Deep Learning Approach for the Automated Characterization of Cardiac Mechanics

Cardiac mechanics reflects the precise interplay between myocardial structure and contraction essential for sustaining the blood pumping function of the heart. Ejection fraction is the usual index of function, yet mechanical impairment and even heart failure may occur without changes in this measure. Strain analysis provides more meaningful measures through non-invasive evaluation of myocardial deformation from cardiac magnetic resonance imaging data, and can therefore identify dysfunction before reduction in ejection fraction. Diagnosis based on strain measures requires highly accurate and repeatable cardiac tissue detection, labelling, and tracking. These are very challenging and time-consuming tasks requiring extensive technical and clinical expertise, and have many sources of error that limit the wider clinical adoption of strain analysis.
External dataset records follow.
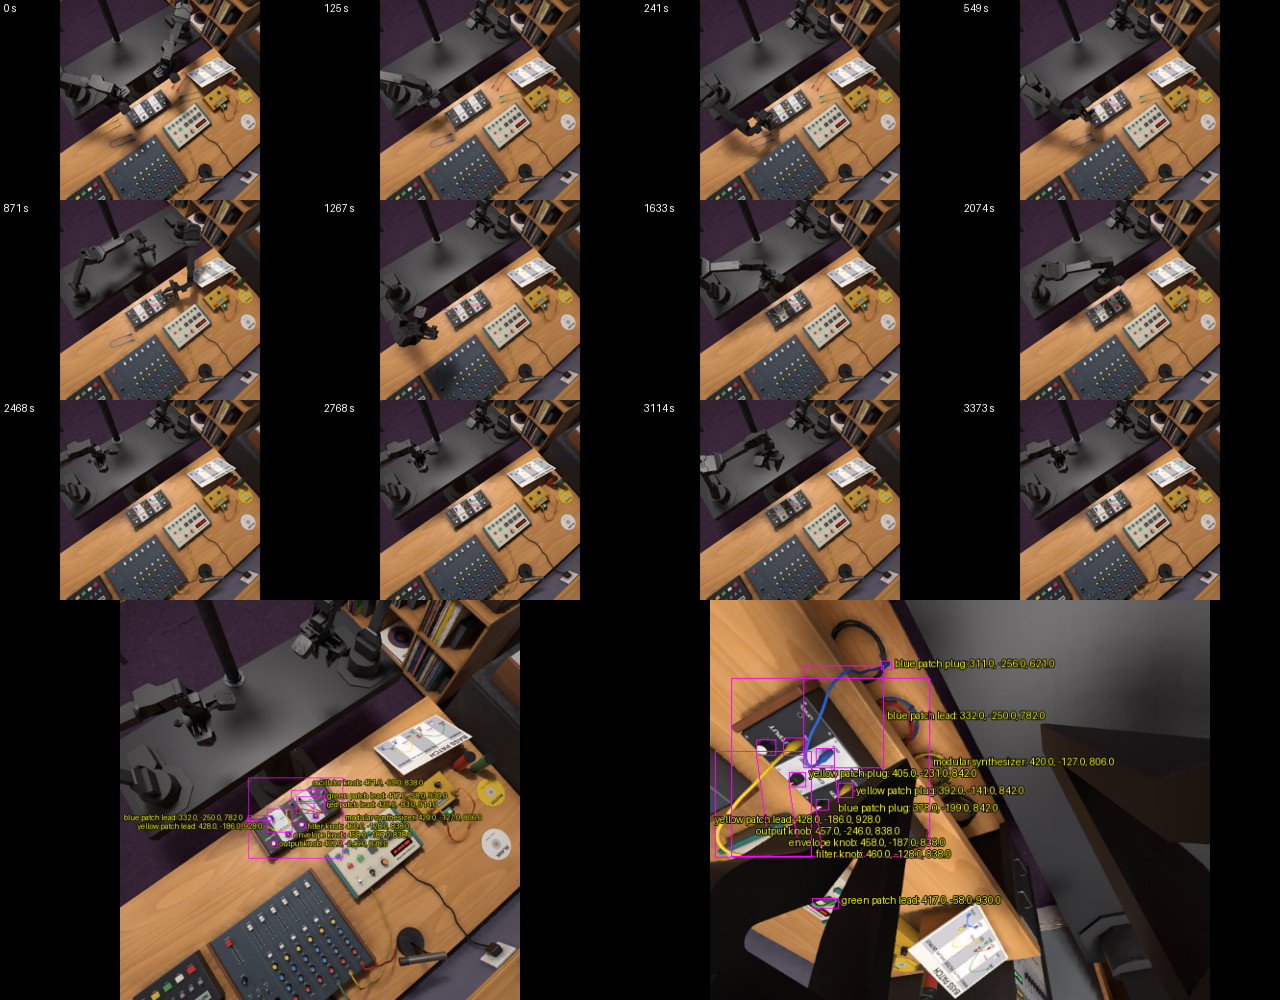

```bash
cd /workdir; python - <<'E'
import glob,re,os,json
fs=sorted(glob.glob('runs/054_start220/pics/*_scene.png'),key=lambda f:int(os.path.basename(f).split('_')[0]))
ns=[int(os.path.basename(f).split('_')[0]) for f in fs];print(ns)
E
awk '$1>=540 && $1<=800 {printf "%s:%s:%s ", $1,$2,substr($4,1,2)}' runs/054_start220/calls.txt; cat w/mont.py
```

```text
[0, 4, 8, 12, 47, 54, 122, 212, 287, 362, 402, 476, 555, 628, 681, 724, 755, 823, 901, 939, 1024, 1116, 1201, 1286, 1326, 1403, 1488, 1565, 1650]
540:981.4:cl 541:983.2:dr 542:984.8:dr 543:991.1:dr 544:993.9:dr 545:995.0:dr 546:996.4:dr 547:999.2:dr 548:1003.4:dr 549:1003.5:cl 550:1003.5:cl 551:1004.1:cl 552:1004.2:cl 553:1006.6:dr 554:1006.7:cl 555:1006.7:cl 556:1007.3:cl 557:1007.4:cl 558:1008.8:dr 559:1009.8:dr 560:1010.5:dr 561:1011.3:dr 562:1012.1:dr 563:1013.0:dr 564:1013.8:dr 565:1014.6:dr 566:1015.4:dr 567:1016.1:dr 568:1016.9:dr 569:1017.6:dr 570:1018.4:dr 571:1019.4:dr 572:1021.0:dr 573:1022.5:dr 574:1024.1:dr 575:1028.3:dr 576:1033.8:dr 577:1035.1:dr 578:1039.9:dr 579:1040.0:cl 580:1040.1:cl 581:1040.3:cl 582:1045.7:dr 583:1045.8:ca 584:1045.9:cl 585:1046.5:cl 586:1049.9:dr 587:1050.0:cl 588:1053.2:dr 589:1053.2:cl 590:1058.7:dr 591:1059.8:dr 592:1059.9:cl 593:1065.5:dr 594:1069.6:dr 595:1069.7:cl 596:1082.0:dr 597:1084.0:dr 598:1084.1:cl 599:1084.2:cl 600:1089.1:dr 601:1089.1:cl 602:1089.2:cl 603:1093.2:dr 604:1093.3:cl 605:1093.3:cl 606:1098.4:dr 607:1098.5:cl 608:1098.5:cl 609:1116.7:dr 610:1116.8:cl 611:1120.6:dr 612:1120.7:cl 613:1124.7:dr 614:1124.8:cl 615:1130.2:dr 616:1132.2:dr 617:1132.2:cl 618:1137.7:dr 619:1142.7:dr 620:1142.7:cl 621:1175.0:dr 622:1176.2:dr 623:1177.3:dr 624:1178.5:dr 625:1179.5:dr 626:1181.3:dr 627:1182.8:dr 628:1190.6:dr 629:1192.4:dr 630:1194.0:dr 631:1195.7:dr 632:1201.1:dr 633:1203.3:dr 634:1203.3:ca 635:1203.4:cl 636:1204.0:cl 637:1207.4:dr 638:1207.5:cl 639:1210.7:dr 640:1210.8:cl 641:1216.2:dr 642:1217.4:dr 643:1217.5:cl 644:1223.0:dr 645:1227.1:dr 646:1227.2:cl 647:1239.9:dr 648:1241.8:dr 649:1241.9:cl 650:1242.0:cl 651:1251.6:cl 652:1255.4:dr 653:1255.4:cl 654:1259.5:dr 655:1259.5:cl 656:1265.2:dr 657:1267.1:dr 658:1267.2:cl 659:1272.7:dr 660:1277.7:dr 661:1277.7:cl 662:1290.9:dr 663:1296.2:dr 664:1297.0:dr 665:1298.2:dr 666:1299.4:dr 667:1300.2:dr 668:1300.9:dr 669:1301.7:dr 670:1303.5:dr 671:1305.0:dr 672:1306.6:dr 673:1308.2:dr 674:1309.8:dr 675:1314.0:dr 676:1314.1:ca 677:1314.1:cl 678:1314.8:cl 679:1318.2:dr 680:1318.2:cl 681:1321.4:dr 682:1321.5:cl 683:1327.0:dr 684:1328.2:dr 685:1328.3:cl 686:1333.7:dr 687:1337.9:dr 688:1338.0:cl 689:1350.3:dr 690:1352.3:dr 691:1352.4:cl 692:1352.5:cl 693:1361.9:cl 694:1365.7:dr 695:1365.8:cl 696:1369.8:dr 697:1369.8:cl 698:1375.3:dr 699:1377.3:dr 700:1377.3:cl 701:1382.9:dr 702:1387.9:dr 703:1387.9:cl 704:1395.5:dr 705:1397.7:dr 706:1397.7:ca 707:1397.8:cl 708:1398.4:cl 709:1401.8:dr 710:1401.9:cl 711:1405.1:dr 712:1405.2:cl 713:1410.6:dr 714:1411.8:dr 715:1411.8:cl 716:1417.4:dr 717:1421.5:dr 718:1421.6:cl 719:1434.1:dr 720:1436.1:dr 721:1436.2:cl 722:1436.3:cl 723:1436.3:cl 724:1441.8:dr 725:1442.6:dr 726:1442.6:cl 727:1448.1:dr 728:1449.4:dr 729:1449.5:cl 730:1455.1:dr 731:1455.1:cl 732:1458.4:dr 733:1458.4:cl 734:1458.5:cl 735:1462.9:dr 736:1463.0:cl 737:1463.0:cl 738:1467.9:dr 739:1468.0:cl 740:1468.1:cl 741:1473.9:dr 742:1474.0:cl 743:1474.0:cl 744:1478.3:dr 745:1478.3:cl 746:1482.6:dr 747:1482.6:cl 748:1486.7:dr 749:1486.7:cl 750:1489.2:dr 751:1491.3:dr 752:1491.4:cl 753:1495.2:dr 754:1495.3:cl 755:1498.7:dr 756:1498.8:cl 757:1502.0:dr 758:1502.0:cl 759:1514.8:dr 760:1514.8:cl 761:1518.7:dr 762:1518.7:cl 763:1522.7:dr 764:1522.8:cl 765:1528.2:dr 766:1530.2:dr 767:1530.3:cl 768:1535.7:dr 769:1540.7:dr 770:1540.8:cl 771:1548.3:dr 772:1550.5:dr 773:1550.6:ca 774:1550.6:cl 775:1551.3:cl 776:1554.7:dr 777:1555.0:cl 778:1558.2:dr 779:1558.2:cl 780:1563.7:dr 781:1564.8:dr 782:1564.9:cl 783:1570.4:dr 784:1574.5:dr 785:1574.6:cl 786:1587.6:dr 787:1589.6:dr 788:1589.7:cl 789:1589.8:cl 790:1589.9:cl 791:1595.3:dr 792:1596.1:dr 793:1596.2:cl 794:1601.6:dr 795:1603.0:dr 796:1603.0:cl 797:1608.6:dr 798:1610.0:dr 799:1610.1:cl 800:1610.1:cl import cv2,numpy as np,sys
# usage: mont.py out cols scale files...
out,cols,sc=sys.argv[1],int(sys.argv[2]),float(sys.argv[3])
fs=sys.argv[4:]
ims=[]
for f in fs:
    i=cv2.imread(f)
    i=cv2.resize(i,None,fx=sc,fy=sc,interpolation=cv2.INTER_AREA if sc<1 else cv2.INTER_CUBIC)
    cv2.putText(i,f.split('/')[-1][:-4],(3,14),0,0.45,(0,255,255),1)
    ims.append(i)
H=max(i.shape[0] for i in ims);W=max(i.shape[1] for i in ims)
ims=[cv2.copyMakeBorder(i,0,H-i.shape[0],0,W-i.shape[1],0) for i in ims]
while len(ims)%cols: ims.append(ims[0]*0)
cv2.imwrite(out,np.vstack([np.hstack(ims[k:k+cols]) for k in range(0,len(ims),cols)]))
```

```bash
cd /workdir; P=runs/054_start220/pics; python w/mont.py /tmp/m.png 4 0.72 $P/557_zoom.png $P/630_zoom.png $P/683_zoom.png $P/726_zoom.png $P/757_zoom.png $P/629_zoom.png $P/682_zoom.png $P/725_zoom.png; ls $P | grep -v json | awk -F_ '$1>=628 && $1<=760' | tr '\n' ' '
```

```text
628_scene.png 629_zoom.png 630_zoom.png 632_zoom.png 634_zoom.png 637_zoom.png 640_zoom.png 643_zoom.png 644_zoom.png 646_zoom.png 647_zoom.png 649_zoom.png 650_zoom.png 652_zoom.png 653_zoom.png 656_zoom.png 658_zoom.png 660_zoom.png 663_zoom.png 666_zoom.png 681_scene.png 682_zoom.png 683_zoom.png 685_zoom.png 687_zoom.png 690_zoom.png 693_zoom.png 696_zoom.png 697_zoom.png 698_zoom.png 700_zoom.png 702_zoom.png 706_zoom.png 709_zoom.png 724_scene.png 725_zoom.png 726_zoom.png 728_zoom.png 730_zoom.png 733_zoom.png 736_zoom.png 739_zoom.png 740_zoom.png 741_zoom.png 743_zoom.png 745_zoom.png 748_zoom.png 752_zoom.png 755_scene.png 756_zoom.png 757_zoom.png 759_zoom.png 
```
In this thesis, a novel deep learning workflow termed DeepStrain was developed and validated to provide automated strain analysis from standard magnetic resonance data. DeepStrain integrates three convolutional neural networks designed specifically for accurate and precise myocardial tissue detection, labelling, and tracking. These networks were trained using data from healthy subjects and cardiac patients. In healthy subjects, accuracy was evaluated using the gold standard strain analysis technique, and repeatability was assessed using data from subjects imaged multiple times. Finally, DeepStrain was tested in a prospective cross-sectional study in asymptomatic young adults with a mixture of cardiovascular disease risks factors, i.e., overweight, hypertension, and type 2 diabetes mellitus. In summary, DeepStrain automatically provides very precise measures of strain two orders of magnitude faster than current technology, enabling more accurate and comprehensive characterization of cardiac mechanics.